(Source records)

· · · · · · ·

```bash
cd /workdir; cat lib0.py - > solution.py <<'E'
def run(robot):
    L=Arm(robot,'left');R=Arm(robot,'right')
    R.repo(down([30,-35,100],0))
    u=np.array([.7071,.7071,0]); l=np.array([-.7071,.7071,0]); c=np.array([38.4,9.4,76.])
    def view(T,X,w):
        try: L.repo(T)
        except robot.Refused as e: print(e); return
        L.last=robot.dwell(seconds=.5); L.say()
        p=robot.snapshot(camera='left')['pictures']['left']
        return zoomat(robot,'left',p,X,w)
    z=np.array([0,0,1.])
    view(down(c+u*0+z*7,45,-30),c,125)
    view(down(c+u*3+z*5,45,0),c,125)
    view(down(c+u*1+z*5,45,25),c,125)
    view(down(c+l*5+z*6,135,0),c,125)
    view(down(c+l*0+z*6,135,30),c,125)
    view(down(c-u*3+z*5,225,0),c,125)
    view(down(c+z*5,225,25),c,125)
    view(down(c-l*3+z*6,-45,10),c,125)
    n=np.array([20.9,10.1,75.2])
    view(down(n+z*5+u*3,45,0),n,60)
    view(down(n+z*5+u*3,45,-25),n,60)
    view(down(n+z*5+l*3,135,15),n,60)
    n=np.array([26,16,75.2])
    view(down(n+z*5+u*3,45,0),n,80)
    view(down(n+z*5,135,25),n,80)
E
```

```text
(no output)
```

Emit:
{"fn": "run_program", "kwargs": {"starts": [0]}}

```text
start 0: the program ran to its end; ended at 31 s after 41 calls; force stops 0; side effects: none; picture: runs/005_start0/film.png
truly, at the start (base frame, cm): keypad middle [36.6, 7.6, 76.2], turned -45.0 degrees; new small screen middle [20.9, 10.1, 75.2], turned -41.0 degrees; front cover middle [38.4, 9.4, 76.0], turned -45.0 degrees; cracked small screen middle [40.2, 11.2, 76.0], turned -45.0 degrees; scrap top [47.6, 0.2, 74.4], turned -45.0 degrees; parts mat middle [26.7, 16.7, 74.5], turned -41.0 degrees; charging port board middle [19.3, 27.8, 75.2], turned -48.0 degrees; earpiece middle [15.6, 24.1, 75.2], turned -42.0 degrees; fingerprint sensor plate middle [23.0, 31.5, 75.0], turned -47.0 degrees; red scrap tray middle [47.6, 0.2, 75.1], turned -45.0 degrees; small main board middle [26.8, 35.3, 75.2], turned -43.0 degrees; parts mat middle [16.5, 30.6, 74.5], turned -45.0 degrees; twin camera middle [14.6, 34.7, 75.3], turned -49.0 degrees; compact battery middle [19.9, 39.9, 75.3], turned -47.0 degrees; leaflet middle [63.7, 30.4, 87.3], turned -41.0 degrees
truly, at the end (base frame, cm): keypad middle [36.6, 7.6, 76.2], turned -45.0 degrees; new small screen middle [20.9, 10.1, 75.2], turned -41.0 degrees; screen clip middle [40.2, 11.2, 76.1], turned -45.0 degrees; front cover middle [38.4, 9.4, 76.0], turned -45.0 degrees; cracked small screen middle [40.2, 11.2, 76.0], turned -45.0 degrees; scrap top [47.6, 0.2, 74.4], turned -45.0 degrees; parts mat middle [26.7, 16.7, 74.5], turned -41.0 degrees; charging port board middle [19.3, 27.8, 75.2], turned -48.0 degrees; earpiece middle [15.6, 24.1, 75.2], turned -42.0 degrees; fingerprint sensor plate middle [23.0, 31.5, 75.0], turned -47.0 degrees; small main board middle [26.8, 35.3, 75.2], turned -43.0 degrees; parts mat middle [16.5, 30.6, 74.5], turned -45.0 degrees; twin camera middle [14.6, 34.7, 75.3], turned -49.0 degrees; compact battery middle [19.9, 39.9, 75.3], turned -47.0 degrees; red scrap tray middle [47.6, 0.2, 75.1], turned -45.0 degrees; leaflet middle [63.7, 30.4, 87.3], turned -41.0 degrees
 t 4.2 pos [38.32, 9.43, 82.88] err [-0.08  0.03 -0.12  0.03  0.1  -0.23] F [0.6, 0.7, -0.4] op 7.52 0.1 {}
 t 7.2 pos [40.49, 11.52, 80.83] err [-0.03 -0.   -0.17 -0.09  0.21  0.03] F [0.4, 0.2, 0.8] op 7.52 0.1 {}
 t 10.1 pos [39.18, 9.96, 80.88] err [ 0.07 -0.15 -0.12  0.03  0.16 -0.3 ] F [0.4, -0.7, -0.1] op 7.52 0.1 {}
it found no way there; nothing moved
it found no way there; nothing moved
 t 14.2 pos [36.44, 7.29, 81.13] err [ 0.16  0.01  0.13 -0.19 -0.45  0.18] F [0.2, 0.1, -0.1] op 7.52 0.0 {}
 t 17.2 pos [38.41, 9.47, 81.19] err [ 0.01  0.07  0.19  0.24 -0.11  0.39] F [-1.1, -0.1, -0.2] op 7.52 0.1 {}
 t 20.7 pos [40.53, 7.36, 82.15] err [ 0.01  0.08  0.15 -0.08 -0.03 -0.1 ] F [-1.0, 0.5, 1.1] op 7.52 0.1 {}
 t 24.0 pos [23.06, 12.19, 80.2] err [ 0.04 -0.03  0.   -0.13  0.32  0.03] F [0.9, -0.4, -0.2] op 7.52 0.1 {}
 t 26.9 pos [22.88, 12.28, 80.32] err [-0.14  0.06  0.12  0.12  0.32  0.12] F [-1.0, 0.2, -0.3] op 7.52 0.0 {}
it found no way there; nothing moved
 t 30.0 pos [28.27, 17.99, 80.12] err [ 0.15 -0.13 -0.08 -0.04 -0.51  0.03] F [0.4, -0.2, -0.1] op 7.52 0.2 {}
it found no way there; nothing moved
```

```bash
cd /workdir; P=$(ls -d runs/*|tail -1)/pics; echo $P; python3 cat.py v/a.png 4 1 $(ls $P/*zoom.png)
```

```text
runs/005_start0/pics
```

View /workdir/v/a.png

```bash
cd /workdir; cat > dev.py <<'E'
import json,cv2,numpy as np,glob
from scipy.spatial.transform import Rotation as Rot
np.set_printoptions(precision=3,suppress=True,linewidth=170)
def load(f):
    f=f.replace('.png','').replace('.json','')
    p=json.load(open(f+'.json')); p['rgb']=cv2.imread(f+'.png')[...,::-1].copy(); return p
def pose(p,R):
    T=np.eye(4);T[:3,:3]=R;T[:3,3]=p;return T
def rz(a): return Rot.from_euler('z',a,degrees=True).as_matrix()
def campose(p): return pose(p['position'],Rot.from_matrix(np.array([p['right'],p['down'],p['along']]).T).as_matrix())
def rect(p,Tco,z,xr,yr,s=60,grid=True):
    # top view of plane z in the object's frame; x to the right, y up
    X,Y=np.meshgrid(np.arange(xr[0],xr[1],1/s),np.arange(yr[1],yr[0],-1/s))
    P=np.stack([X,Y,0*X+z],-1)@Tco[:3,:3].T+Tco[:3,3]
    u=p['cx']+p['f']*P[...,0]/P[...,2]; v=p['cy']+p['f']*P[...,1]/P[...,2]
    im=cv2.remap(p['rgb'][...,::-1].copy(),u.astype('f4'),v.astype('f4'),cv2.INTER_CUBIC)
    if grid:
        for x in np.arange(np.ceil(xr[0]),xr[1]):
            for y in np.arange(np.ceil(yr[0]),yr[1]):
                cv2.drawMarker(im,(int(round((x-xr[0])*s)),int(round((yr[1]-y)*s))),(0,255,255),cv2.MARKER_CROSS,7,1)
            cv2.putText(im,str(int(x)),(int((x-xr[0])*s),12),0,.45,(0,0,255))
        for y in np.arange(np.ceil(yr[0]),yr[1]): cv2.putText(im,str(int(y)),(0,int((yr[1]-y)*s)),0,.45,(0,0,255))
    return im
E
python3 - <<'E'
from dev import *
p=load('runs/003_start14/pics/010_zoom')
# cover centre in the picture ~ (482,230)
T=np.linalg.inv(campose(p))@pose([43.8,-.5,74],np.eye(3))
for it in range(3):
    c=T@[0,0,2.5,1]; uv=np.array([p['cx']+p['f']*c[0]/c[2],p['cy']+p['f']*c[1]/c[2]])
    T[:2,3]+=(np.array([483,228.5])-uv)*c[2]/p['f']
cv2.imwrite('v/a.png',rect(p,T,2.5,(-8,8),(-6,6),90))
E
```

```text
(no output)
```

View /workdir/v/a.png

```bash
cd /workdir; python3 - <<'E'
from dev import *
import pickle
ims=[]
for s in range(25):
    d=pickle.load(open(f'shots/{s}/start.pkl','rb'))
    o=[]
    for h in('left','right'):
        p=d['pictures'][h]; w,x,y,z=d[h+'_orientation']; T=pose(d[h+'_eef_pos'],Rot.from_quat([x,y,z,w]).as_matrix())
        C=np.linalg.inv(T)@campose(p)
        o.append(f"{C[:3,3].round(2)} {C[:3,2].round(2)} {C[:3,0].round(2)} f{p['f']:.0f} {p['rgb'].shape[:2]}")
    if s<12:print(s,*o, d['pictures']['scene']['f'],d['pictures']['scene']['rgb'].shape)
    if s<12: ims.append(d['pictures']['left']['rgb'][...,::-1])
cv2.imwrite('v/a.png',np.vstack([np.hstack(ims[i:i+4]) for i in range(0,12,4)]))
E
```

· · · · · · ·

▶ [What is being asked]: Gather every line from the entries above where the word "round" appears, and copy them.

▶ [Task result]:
                cv2.drawMarker(im,(int(round((x-xr[0])*s)),int(round((yr[1]-y)*s))),(0,255,255),cv2.MARKER_CROSS,7,1)
        o.append(f"{C[:3,3].round(2)} {C[:3,2].round(2)} {C[:3,0].round(2)} f{p['f']:.0f} {p['rgb'].shape[:2]}")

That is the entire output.